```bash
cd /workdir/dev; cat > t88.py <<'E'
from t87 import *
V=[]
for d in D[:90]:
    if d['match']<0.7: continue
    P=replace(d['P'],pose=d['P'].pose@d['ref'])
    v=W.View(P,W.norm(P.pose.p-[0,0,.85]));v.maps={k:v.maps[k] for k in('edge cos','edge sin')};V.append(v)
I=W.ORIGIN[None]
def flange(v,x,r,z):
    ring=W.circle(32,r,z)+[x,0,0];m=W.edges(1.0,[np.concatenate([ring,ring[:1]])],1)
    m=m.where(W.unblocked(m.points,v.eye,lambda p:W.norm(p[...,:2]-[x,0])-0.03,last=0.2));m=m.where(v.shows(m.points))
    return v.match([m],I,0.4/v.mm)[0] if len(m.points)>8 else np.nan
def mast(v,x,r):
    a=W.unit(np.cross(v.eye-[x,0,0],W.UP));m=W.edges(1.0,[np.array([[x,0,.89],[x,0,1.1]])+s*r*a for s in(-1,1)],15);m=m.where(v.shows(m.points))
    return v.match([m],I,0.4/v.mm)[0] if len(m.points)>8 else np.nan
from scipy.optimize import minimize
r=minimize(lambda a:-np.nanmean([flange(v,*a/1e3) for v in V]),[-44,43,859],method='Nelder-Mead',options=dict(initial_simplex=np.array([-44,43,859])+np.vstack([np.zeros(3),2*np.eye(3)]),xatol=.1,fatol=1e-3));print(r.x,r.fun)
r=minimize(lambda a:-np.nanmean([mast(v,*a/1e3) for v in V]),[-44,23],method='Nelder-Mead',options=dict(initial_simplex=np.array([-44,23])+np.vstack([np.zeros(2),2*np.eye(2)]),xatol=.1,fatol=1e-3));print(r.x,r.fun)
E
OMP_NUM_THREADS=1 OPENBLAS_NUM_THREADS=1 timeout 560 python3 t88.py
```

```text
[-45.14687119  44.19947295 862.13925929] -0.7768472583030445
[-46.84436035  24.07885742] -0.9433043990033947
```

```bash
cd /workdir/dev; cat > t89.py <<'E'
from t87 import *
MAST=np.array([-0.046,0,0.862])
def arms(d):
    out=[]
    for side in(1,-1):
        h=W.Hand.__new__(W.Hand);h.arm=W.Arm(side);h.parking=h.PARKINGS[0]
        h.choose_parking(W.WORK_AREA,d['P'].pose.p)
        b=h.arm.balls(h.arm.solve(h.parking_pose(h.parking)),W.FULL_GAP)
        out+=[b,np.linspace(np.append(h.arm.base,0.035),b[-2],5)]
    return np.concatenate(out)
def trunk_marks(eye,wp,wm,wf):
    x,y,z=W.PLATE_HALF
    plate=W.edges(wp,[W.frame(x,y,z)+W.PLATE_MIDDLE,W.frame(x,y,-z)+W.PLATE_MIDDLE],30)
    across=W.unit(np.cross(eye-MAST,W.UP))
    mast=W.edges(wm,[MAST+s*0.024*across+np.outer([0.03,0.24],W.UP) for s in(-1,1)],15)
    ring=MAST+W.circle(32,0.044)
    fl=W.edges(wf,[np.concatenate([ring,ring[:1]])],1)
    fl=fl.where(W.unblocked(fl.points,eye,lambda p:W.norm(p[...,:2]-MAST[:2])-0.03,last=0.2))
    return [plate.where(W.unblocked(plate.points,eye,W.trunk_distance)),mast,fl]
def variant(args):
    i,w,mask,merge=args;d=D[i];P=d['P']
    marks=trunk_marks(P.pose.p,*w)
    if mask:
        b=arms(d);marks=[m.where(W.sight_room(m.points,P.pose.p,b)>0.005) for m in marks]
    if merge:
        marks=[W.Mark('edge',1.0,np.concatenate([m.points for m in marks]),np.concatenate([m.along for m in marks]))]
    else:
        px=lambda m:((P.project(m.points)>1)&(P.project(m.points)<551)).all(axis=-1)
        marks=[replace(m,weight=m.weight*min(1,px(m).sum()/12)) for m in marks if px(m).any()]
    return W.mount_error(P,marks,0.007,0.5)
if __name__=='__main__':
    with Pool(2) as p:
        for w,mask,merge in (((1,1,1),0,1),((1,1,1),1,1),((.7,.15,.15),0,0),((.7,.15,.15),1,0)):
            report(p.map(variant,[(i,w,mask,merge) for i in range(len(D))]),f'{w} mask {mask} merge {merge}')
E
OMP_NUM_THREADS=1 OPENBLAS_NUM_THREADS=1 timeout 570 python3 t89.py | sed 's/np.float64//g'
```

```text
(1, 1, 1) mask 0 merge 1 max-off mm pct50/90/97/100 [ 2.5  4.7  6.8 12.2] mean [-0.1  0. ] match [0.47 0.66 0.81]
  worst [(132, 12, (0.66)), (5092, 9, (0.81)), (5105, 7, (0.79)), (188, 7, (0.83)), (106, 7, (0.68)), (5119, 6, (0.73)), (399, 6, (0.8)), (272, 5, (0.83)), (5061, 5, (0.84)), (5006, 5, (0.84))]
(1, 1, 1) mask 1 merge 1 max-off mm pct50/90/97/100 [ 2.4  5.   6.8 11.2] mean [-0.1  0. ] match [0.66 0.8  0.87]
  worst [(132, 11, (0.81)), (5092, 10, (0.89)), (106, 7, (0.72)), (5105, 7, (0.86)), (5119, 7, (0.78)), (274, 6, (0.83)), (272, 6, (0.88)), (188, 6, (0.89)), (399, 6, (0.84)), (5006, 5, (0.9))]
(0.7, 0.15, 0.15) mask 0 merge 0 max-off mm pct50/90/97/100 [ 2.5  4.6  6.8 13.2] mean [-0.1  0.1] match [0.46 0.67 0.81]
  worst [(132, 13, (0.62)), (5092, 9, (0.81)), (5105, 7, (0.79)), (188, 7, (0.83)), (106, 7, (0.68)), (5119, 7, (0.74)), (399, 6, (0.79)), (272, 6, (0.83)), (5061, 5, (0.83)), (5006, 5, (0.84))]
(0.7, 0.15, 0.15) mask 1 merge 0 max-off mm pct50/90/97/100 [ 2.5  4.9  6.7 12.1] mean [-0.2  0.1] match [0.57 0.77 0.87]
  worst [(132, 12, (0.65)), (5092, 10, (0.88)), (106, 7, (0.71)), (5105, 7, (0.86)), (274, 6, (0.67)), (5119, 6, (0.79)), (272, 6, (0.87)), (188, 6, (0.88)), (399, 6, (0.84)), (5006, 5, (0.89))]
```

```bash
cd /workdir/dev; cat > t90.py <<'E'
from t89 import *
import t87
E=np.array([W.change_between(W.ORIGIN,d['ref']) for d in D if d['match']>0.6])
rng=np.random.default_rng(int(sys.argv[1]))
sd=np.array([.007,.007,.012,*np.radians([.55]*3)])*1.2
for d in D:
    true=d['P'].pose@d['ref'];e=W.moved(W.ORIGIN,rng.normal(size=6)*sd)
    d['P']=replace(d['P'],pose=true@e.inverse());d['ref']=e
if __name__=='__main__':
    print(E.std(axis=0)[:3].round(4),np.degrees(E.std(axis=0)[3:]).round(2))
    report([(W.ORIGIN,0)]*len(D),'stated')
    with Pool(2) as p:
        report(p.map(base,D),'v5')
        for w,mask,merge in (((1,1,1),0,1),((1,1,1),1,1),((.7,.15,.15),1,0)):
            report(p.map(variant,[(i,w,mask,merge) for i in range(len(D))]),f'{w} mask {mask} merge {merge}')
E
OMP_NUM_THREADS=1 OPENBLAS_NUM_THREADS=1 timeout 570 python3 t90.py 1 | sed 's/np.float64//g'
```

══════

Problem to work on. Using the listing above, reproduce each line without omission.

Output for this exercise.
```bash
cd /workdir/dev; cat > t88.py <<'E'
from t87 import *
V=[]
for d in D[:90]:
    if d['match']<0.7: continue
    P=replace(d['P'],pose=d['P'].pose@d['ref'])
    v=W.View(P,W.norm(P.pose.p-[0,0,.85]));v.maps={k:v.maps[k] for k in('edge cos','edge sin')};V.append(v)
I=W.ORIGIN[None]
def flange(v,x,r,z):
    ring=W.circle(32,r,z)+[x,0,0];m=W.edges(1.0,[np.concatenate([ring,ring[:1]])],1)
    m=m.where(W.unblocked(m.points,v.eye,lambda p:W.norm(p[...,:2]-[x,0])-0.03,last=0.2));m=m.where(v.shows(m.points))
    return v.match([m],I,0.4/v.mm)[0] if len(m.points)>8 else np.nan
def mast(v,x,r):
    a=W.unit(np.cross(v.eye-[x,0,0],W.UP));m=W.edges(1.0,[np.array([[x,0,.89],[x,0,1.1]])+s*r*a for s in(-1,1)],15);m=m.where(v.shows(m.points))
    return v.match([m],I,0.4/v.mm)[0] if len(m.points)>8 else np.nan
from scipy.optimize import minimize
r=minimize(lambda a:-np.nanmean([flange(v,*a/1e3) for v in V]),[-44,43,859],method='Nelder-Mead',options=dict(initial_simplex=np.array([-44,43,859])+np.vstack([np.zeros(3),2*np.eye(3)]),xatol=.1,fatol=1e-3));print(r.x,r.fun)
r=minimize(lambda a:-np.nanmean([mast(v,*a/1e3) for v in V]),[-44,23],method='Nelder-Mead',options=dict(initial_simplex=np.array([-44,23])+np.vstack([np.zeros(2),2*np.eye(2)]),xatol=.1,fatol=1e-3));print(r.x,r.fun)
E
OMP_NUM_THREADS=1 OPENBLAS_NUM_THREADS=1 timeout 560 python3 t88.py
```

```text
[-45.14687119  44.19947295 862.13925929] -0.7768472583030445
[-46.84436035  24.07885742] -0.9433043990033947
```

```bash
cd /workdir/dev; cat > t89.py <<'E'
from t87 import *
MAST=np.array([-0.046,0,0.862])
def arms(d):
    out=[]
    for side in(1,-1):
        h=W.Hand.__new__(W.Hand);h.arm=W.Arm(side);h.parking=h.PARKINGS[0]
        h.choose_parking(W.WORK_AREA,d['P'].pose.p)
        b=h.arm.balls(h.arm.solve(h.parking_pose(h.parking)),W.FULL_GAP)
        out+=[b,np.linspace(np.append(h.arm.base,0.035),b[-2],5)]
    return np.concatenate(out)
def trunk_marks(eye,wp,wm,wf):
    x,y,z=W.PLATE_HALF
    plate=W.edges(wp,[W.frame(x,y,z)+W.PLATE_MIDDLE,W.frame(x,y,-z)+W.PLATE_MIDDLE],30)
    across=W.unit(np.cross(eye-MAST,W.UP))
    mast=W.edges(wm,[MAST+s*0.024*across+np.outer([0.03,0.24],W.UP) for s in(-1,1)],15)
    ring=MAST+W.circle(32,0.044)
    fl=W.edges(wf,[np.concatenate([ring,ring[:1]])],1)
    fl=fl.where(W.unblocked(fl.points,eye,lambda p:W.norm(p[...,:2]-MAST[:2])-0.03,last=0.2))
    return [plate.where(W.unblocked(plate.points,eye,W.trunk_distance)),mast,fl]
def variant(args):
    i,w,mask,merge=args;d=D[i];P=d['P']
    marks=trunk_marks(P.pose.p,*w)
    if mask:
        b=arms(d);marks=[m.where(W.sight_room(m.points,P.pose.p,b)>0.005) for m in marks]
    if merge:
        marks=[W.Mark('edge',1.0,np.concatenate([m.points for m in marks]),np.concatenate([m.along for m in marks]))]
    else:
        px=lambda m:((P.project(m.points)>1)&(P.project(m.points)<551)).all(axis=-1)
        marks=[replace(m,weight=m.weight*min(1,px(m).sum()/12)) for m in marks if px(m).any()]
    return W.mount_error(P,marks,0.007,0.5)
if __name__=='__main__':
    with Pool(2) as p:
        for w,mask,merge in (((1,1,1),0,1),((1,1,1),1,1),((.7,.15,.15),0,0),((.7,.15,.15),1,0)):
            report(p.map(variant,[(i,w,mask,merge) for i in range(len(D))]),f'{w} mask {mask} merge {merge}')
E
OMP_NUM_THREADS=1 OPENBLAS_NUM_THREADS=1 timeout 570 python3 t89.py | sed 's/np.float64//g'
```

```text
(1, 1, 1) mask 0 merge 1 max-off mm pct50/90/97/100 [ 2.5  4.7  6.8 12.2] mean [-0.1  0. ] match [0.47 0.66 0.81]
  worst [(132, 12, (0.66)), (5092, 9, (0.81)), (5105, 7, (0.79)), (188, 7, (0.83)), (106, 7, (0.68)), (5119, 6, (0.73)), (399, 6, (0.8)), (272, 5, (0.83)), (5061, 5, (0.84)), (5006, 5, (0.84))]
(1, 1, 1) mask 1 merge 1 max-off mm pct50/90/97/100 [ 2.4  5.   6.8 11.2] mean [-0.1  0. ] match [0.66 0.8  0.87]
  worst [(132, 11, (0.81)), (5092, 10, (0.89)), (106, 7, (0.72)), (5105, 7, (0.86)), (5119, 7, (0.78)), (274, 6, (0.83)), (272, 6, (0.88)), (188, 6, (0.89)), (399, 6, (0.84)), (5006, 5, (0.9))]
(0.7, 0.15, 0.15) mask 0 merge 0 max-off mm pct50/90/97/100 [ 2.5  4.6  6.8 13.2] mean [-0.1  0.1] match [0.46 0.67 0.81]
  worst [(132, 13, (0.62)), (5092, 9, (0.81)), (5105, 7, (0.79)), (188, 7, (0.83)), (106, 7, (0.68)), (5119, 7, (0.74)), (399, 6, (0.79)), (272, 6, (0.83)), (5061, 5, (0.83)), (5006, 5, (0.84))]
(0.7, 0.15, 0.15) mask 1 merge 0 max-off mm pct50/90/97/100 [ 2.5  4.9  6.7 12.1] mean [-0.2  0.1] match [0.57 0.77 0.87]
  worst [(132, 12, (0.65)), (5092, 10, (0.88)), (106, 7, (0.71)), (5105, 7, (0.86)), (274, 6, (0.67)), (5119, 6, (0.79)), (272, 6, (0.87)), (188, 6, (0.88)), (399, 6, (0.84)), (5006, 5, (0.89))]
```

```bash
cd /workdir/dev; cat > t90.py <<'E'
from t89 import *
import t87
E=np.array([W.change_between(W.ORIGIN,d['ref']) for d in D if d['match']>0.6])
rng=np.random.default_rng(int(sys.argv[1]))
sd=np.array([.007,.007,.012,*np.radians([.55]*3)])*1.2
for d in D:
    true=d['P'].pose@d['ref'];e=W.moved(W.ORIGIN,rng.normal(size=6)*sd)
    d['P']=replace(d['P'],pose=true@e.inverse());d['ref']=e
if __name__=='__main__':
    print(E.std(axis=0)[:3].round(4),np.degrees(E.std(axis=0)[3:]).round(2))
    report([(W.ORIGIN,0)]*len(D),'stated')
    with Pool(2) as p:
        report(p.map(base,D),'v5')
        for w,mask,merge in (((1,1,1),0,1),((1,1,1),1,1),((.7,.15,.15),1,0)):
            report(p.map(variant,[(i,w,mask,merge) for i in range(len(D))]),f'{w} mask {mask} merge {merge}')
E
OMP_NUM_THREADS=1 OPENBLAS_NUM_THREADS=1 timeout 570 python3 t90.py 1 | sed 's/np.float64//g'
```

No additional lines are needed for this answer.